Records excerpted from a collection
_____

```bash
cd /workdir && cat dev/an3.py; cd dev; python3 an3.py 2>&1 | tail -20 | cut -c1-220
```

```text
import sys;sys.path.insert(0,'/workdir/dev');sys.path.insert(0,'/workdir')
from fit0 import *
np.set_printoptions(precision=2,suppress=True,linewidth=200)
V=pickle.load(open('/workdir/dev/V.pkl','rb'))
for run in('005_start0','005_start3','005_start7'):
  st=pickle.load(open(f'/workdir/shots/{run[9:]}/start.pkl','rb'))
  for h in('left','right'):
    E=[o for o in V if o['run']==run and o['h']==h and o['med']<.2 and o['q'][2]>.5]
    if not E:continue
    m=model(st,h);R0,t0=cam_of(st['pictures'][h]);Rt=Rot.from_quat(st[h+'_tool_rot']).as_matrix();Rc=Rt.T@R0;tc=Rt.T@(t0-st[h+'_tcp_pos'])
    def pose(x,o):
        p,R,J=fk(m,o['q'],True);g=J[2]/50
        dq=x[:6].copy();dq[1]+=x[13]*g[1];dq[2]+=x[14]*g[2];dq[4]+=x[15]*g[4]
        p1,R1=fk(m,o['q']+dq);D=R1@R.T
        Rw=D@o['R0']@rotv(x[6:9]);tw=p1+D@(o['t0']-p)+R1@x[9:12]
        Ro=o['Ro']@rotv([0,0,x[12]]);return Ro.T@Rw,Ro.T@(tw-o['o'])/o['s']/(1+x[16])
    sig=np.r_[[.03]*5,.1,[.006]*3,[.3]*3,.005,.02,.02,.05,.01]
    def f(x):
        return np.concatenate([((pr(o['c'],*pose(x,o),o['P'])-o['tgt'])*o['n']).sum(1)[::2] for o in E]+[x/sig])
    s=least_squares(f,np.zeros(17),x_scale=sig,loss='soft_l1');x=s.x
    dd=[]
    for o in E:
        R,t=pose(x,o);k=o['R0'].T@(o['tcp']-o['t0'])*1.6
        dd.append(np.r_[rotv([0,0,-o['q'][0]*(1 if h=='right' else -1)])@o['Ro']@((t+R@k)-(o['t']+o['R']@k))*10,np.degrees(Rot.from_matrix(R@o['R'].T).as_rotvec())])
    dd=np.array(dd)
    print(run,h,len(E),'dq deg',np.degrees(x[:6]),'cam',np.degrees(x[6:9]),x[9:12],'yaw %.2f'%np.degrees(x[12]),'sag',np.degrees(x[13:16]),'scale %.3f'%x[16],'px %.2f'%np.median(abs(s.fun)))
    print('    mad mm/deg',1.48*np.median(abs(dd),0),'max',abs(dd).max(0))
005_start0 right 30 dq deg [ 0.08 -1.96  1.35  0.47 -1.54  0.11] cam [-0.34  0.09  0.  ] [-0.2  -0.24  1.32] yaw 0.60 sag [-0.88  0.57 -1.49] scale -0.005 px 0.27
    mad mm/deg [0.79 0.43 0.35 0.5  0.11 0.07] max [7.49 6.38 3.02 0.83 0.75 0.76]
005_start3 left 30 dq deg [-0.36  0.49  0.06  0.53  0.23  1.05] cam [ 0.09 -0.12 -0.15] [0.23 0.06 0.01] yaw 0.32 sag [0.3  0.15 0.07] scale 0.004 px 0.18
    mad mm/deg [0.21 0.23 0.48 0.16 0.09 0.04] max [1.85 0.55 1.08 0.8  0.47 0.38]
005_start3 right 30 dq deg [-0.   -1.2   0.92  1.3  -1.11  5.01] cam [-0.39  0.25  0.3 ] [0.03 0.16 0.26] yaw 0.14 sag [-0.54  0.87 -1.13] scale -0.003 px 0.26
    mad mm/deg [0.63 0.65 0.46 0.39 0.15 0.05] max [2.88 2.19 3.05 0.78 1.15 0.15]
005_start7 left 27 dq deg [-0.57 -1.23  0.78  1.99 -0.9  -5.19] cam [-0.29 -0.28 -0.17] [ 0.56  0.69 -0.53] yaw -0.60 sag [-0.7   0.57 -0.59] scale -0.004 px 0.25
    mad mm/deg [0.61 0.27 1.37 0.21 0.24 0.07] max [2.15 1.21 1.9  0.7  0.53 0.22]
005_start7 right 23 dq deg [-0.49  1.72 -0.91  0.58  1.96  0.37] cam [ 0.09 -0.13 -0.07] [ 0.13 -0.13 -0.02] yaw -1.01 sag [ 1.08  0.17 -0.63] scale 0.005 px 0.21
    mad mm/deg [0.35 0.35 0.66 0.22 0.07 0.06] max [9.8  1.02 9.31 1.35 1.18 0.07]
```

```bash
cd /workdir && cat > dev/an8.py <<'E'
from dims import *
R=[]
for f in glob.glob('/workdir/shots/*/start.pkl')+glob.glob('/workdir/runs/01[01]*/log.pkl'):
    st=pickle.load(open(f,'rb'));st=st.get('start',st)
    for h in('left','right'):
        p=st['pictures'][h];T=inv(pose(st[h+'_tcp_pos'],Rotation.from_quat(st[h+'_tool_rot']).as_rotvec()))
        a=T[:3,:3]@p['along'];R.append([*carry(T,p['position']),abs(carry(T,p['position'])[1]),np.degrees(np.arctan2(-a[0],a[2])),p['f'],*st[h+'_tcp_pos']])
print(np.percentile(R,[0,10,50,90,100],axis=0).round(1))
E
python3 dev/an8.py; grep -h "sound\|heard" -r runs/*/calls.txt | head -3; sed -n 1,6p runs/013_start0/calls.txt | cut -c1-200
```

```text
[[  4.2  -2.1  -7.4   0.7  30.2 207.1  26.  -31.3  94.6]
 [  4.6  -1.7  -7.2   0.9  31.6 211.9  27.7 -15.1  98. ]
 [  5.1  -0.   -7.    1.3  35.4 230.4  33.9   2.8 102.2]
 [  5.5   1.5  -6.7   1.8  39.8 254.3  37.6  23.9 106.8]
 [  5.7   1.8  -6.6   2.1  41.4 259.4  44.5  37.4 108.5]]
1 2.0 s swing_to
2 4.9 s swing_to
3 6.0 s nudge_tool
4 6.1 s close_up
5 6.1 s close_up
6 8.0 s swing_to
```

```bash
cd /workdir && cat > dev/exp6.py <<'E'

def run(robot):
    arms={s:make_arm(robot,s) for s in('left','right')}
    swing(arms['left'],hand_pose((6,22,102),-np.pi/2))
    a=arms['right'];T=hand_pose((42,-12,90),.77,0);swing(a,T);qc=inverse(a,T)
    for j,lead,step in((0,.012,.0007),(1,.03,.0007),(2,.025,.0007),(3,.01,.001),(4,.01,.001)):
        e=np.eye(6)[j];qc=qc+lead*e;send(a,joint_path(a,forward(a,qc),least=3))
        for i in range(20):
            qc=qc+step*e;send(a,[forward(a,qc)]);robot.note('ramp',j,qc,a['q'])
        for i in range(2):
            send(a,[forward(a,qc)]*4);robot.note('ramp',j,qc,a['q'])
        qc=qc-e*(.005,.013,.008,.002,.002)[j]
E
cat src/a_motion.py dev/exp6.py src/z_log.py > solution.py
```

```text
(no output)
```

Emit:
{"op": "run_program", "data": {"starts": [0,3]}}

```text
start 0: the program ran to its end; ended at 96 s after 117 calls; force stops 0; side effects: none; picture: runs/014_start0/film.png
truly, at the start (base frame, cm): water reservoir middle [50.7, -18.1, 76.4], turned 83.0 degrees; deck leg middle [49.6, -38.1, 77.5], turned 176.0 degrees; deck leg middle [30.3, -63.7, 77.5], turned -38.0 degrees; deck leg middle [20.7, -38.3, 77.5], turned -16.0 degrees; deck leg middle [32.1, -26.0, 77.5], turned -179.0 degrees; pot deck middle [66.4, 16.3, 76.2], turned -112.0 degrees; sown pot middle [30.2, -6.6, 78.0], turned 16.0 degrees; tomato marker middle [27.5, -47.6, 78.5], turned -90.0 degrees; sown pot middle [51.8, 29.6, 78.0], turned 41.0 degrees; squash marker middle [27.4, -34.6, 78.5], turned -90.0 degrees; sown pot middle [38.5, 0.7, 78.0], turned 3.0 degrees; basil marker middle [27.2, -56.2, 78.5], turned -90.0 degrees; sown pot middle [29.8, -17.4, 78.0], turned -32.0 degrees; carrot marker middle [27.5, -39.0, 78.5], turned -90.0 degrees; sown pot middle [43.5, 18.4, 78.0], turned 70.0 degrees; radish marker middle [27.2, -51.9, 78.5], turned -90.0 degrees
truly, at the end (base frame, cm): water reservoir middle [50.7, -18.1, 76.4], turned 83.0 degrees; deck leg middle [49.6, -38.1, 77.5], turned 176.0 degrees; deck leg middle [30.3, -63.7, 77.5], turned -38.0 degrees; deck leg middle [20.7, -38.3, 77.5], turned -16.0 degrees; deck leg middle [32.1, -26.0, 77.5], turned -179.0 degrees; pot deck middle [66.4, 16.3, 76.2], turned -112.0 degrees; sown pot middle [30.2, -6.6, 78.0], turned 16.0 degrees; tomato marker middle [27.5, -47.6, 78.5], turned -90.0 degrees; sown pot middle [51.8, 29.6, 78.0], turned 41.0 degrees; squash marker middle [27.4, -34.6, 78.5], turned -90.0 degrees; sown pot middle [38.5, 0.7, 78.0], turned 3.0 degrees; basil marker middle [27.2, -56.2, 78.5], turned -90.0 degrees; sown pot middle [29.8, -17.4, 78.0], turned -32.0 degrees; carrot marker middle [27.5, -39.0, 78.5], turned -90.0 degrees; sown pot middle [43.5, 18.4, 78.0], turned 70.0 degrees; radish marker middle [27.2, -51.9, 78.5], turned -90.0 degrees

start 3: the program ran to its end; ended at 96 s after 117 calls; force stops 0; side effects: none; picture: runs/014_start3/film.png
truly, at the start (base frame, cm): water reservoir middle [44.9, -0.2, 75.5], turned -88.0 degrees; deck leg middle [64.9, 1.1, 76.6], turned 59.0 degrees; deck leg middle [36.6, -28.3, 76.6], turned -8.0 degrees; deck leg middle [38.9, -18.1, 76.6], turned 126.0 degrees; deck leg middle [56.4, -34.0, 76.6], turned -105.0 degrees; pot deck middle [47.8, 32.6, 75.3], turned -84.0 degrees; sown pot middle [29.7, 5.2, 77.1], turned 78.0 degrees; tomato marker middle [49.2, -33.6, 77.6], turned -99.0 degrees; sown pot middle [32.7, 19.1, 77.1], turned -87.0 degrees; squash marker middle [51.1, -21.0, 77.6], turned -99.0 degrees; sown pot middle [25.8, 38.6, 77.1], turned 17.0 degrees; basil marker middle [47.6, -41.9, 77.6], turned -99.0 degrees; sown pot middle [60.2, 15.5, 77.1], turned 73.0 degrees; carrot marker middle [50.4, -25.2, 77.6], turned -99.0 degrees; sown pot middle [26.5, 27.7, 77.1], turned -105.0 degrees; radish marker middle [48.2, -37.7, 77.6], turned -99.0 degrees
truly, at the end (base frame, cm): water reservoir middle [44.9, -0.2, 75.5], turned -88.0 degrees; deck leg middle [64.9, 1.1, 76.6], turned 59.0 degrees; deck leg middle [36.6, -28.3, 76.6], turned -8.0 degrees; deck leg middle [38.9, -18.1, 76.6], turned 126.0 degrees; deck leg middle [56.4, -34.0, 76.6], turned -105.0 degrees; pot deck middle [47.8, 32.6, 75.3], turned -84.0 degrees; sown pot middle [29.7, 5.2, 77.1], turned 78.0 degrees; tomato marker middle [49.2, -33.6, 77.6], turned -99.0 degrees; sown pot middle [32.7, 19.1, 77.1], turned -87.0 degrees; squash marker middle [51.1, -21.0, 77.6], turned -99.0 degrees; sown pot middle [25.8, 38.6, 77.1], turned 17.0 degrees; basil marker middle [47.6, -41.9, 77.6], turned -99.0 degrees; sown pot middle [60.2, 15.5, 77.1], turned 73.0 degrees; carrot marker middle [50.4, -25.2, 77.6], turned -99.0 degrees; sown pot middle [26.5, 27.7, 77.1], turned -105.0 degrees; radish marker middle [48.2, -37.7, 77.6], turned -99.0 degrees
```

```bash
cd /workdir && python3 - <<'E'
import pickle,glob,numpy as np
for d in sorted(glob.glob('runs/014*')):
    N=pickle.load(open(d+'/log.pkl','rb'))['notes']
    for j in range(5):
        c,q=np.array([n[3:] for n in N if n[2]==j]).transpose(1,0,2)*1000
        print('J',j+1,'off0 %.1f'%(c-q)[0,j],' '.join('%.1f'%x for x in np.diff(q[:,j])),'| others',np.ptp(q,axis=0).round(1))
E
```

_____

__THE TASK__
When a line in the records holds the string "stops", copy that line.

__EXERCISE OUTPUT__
start 0: the program ran to its end; ended at 96 s after 117 calls; force stops 0; side effects: none; picture: runs/014_start0/film.png
start 3: the program ran to its end; ended at 96 s after 117 calls; force stops 0; side effects: none; picture: runs/014_start3/film.png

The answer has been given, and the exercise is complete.